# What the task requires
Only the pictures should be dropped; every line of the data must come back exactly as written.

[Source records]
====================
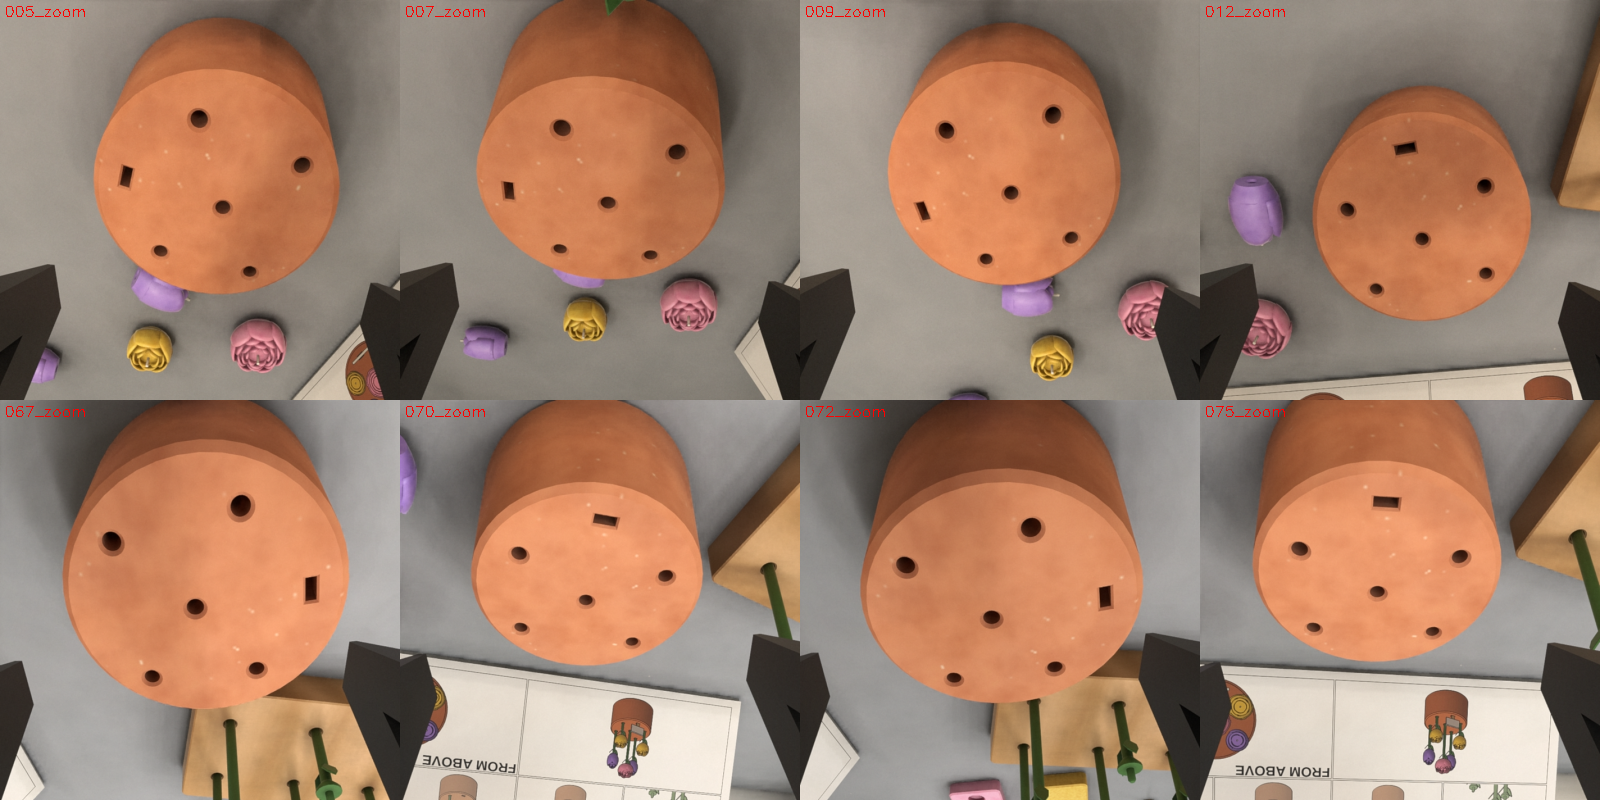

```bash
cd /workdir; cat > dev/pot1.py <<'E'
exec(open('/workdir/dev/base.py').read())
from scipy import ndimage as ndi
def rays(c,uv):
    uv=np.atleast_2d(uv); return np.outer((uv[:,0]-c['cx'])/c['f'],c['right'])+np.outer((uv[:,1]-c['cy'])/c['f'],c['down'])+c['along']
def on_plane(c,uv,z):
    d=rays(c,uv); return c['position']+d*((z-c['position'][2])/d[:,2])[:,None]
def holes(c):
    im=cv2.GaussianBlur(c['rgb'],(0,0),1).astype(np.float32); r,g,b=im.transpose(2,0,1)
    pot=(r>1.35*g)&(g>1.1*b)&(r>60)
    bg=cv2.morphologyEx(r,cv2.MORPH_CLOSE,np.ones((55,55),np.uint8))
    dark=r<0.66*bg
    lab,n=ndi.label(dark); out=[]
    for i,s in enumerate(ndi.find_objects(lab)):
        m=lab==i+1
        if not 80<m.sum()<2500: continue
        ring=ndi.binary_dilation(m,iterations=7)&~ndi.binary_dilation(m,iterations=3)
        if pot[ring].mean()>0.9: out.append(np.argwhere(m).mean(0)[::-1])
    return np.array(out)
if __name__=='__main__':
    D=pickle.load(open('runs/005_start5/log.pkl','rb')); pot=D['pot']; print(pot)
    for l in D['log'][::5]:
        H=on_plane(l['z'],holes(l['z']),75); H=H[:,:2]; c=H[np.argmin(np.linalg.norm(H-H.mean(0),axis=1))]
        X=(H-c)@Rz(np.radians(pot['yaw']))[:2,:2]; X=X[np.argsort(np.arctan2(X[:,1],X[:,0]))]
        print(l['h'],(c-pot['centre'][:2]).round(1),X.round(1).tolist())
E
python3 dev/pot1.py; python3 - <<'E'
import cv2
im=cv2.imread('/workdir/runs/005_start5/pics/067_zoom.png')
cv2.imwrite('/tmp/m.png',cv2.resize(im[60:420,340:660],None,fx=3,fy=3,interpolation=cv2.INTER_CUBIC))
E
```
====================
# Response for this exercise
```bash
cd /workdir; cat > dev/pot1.py <<'E'
exec(open('/workdir/dev/base.py').read())
from scipy import ndimage as ndi
def rays(c,uv):
    uv=np.atleast_2d(uv); return np.outer((uv[:,0]-c['cx'])/c['f'],c['right'])+np.outer((uv[:,1]-c['cy'])/c['f'],c['down'])+c['along']
def on_plane(c,uv,z):
    d=rays(c,uv); return c['position']+d*((z-c['position'][2])/d[:,2])[:,None]
def holes(c):
    im=cv2.GaussianBlur(c['rgb'],(0,0),1).astype(np.float32); r,g,b=im.transpose(2,0,1)
    pot=(r>1.35*g)&(g>1.1*b)&(r>60)
    bg=cv2.morphologyEx(r,cv2.MORPH_CLOSE,np.ones((55,55),np.uint8))
    dark=r<0.66*bg
    lab,n=ndi.label(dark); out=[]
    for i,s in enumerate(ndi.find_objects(lab)):
        m=lab==i+1
        if not 80<m.sum()<2500: continue
        ring=ndi.binary_dilation(m,iterations=7)&~ndi.binary_dilation(m,iterations=3)
        if pot[ring].mean()>0.9: out.append(np.argwhere(m).mean(0)[::-1])
    return np.array(out)
if __name__=='__main__':
    D=pickle.load(open('runs/005_start5/log.pkl','rb')); pot=D['pot']; print(pot)
    for l in D['log'][::5]:
        H=on_plane(l['z'],holes(l['z']),75); H=H[:,:2]; c=H[np.argmin(np.linalg.norm(H-H.mean(0),axis=1))]
        X=(H-c)@Rz(np.radians(pot['yaw']))[:2,:2]; X=X[np.argsort(np.arctan2(X[:,1],X[:,0]))]
        print(l['h'],(c-pot['centre'][:2]).round(1),X.round(1).tolist())
E
python3 dev/pot1.py; python3 - <<'E'
import cv2
im=cv2.imread('/workdir/runs/005_start5/pics/067_zoom.png')
cv2.imwrite('/tmp/m.png',cv2.resize(im[60:420,340:660],None,fx=3,fy=3,interpolation=cv2.INTER_CUBIC))
E
```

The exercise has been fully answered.